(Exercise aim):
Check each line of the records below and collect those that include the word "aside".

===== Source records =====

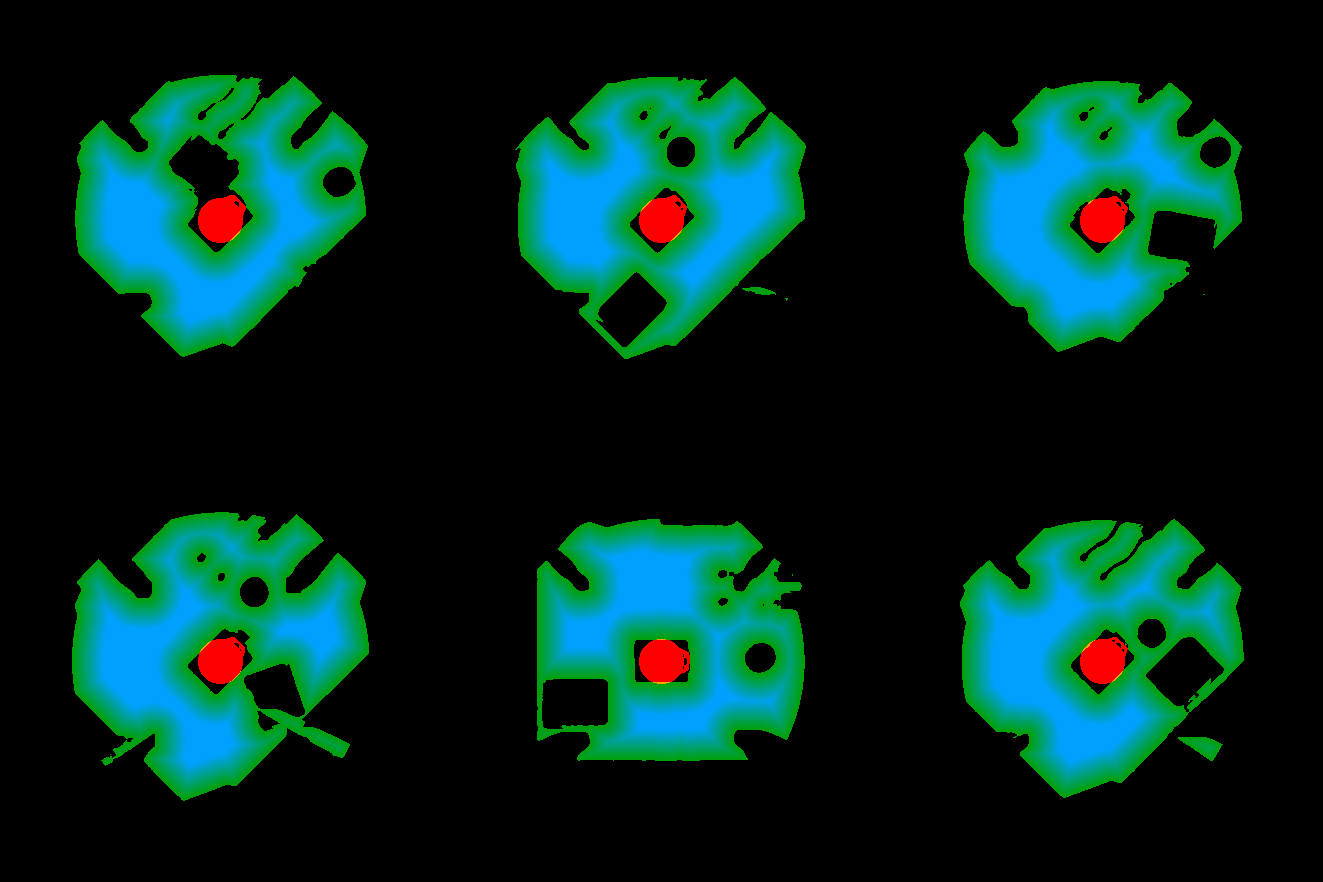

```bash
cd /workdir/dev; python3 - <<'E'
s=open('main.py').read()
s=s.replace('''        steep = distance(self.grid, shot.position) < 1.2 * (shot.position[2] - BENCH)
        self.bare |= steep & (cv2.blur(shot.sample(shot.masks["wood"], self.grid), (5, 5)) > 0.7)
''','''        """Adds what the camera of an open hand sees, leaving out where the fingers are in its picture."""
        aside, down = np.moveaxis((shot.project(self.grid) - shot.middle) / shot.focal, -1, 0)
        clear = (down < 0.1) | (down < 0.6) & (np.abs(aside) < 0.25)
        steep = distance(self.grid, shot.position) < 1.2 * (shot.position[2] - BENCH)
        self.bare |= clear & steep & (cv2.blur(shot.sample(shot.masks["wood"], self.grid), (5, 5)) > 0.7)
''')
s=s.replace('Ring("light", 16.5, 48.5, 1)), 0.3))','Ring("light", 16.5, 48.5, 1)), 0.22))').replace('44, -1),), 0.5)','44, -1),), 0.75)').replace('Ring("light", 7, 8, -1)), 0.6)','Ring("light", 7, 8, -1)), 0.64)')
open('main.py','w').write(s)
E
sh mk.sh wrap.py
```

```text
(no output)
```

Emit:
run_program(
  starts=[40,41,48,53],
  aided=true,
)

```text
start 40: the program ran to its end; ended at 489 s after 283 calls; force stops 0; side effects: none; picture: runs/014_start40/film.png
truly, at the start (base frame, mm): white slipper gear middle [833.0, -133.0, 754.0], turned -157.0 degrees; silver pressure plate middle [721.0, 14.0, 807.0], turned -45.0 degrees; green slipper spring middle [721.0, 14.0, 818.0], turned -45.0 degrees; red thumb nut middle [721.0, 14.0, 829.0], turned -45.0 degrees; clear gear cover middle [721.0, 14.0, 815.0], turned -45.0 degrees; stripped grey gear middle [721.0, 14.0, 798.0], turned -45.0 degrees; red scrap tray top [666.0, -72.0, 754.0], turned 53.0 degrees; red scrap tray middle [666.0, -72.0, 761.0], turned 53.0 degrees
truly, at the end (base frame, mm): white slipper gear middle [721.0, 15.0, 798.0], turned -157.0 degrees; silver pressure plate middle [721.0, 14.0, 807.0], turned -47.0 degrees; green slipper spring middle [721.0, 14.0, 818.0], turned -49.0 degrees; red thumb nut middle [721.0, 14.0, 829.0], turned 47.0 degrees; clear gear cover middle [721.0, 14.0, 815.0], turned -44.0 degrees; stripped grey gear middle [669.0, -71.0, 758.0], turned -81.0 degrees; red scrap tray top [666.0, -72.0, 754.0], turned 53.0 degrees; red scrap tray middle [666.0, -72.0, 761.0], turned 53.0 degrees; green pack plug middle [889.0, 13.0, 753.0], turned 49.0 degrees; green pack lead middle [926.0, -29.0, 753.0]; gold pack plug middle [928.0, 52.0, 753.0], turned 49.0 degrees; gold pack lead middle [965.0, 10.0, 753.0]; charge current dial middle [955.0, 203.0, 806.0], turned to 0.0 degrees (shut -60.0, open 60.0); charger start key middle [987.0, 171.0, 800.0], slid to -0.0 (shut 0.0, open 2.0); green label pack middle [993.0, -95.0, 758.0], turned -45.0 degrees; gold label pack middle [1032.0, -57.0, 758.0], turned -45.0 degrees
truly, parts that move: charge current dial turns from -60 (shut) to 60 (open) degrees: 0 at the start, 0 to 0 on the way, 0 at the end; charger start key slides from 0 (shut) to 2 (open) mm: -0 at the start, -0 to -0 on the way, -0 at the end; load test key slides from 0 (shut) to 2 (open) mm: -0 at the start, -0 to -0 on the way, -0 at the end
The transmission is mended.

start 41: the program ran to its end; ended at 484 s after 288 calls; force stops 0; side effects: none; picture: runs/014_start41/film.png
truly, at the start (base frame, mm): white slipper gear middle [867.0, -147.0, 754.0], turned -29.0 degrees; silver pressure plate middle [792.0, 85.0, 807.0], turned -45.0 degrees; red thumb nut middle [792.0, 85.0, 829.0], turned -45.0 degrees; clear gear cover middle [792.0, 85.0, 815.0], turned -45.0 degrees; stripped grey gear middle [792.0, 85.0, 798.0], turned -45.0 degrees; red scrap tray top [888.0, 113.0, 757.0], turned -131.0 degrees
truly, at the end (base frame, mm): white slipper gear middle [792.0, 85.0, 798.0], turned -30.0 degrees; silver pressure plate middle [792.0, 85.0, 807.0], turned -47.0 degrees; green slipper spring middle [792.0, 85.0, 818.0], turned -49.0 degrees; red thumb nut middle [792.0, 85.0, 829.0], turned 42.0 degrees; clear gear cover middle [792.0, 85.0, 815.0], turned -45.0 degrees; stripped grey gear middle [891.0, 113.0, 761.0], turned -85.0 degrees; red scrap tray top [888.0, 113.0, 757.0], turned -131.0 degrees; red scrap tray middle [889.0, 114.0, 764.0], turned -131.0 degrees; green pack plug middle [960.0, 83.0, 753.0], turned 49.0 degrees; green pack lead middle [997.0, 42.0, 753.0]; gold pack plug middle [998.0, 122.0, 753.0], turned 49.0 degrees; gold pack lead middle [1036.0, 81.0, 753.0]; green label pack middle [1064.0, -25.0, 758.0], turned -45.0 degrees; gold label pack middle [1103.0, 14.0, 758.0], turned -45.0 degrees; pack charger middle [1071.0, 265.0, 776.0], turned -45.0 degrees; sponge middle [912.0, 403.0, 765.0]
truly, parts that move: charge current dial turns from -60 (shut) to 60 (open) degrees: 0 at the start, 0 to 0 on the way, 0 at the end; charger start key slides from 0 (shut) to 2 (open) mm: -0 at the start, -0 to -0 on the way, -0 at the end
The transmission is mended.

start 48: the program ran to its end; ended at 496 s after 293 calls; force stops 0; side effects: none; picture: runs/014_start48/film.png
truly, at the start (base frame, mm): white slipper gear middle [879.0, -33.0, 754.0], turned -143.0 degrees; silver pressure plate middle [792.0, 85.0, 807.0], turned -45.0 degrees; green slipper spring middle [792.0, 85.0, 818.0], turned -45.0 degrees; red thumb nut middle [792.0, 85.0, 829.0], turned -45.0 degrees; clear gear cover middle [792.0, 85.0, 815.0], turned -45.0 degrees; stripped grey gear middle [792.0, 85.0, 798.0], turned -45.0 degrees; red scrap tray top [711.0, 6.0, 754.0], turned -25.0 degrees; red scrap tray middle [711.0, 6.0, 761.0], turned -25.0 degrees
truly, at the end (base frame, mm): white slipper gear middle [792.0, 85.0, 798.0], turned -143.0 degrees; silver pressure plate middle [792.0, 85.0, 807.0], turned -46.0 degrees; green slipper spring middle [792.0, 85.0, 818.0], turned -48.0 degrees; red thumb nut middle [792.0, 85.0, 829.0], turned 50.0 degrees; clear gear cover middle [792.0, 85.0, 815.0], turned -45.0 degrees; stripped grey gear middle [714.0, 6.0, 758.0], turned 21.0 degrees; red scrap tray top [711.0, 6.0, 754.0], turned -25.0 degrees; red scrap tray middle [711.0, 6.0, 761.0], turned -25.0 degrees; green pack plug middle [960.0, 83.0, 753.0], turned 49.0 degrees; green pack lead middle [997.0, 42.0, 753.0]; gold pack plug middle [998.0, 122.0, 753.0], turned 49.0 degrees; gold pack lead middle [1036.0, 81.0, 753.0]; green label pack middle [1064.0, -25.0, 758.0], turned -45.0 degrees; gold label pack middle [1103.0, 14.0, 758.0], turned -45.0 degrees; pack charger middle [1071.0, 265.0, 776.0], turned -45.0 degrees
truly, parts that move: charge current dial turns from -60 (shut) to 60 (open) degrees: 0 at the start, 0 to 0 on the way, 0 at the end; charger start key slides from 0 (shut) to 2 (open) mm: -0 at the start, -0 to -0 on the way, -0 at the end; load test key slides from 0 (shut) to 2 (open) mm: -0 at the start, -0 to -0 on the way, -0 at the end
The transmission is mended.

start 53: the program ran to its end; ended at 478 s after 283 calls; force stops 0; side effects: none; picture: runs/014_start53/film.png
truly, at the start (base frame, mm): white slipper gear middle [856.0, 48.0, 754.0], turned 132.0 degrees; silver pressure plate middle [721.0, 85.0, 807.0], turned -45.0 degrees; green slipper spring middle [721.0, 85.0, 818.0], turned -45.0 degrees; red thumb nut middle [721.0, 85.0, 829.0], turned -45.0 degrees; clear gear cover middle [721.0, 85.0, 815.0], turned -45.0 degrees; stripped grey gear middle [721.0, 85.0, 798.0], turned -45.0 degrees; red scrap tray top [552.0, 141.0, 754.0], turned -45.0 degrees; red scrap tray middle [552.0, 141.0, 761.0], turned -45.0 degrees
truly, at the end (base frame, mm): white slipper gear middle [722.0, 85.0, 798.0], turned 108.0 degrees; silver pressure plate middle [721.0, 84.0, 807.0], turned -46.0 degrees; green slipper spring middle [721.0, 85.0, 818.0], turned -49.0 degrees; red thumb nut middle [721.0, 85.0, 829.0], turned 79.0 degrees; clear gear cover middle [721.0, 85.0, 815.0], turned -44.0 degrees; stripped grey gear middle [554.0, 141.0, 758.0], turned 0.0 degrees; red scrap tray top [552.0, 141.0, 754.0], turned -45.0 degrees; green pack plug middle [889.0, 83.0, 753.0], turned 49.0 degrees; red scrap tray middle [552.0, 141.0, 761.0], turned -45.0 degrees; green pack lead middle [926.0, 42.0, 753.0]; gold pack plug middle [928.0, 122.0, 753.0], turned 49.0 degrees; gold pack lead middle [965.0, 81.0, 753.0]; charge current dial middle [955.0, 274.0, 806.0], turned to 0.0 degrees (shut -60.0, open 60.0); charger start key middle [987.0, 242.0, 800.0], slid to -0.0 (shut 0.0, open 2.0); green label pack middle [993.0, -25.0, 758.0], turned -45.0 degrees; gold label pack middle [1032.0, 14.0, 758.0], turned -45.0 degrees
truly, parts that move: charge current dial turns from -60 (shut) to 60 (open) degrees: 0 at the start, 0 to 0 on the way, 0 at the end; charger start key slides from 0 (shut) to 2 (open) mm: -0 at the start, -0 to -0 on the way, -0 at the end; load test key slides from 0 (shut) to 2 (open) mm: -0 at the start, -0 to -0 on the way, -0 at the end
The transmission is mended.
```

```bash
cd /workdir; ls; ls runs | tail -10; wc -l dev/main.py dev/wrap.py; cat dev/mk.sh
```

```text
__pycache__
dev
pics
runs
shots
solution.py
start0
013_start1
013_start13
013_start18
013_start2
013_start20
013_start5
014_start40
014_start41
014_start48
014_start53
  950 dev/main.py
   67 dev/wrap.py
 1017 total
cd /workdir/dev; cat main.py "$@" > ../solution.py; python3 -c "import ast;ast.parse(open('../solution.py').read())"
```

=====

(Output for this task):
        aside, down = np.moveaxis((shot.project(self.grid) - shot.middle) / shot.focal, -1, 0)
        clear = (down < 0.1) | (down < 0.6) & (np.abs(aside) < 0.25)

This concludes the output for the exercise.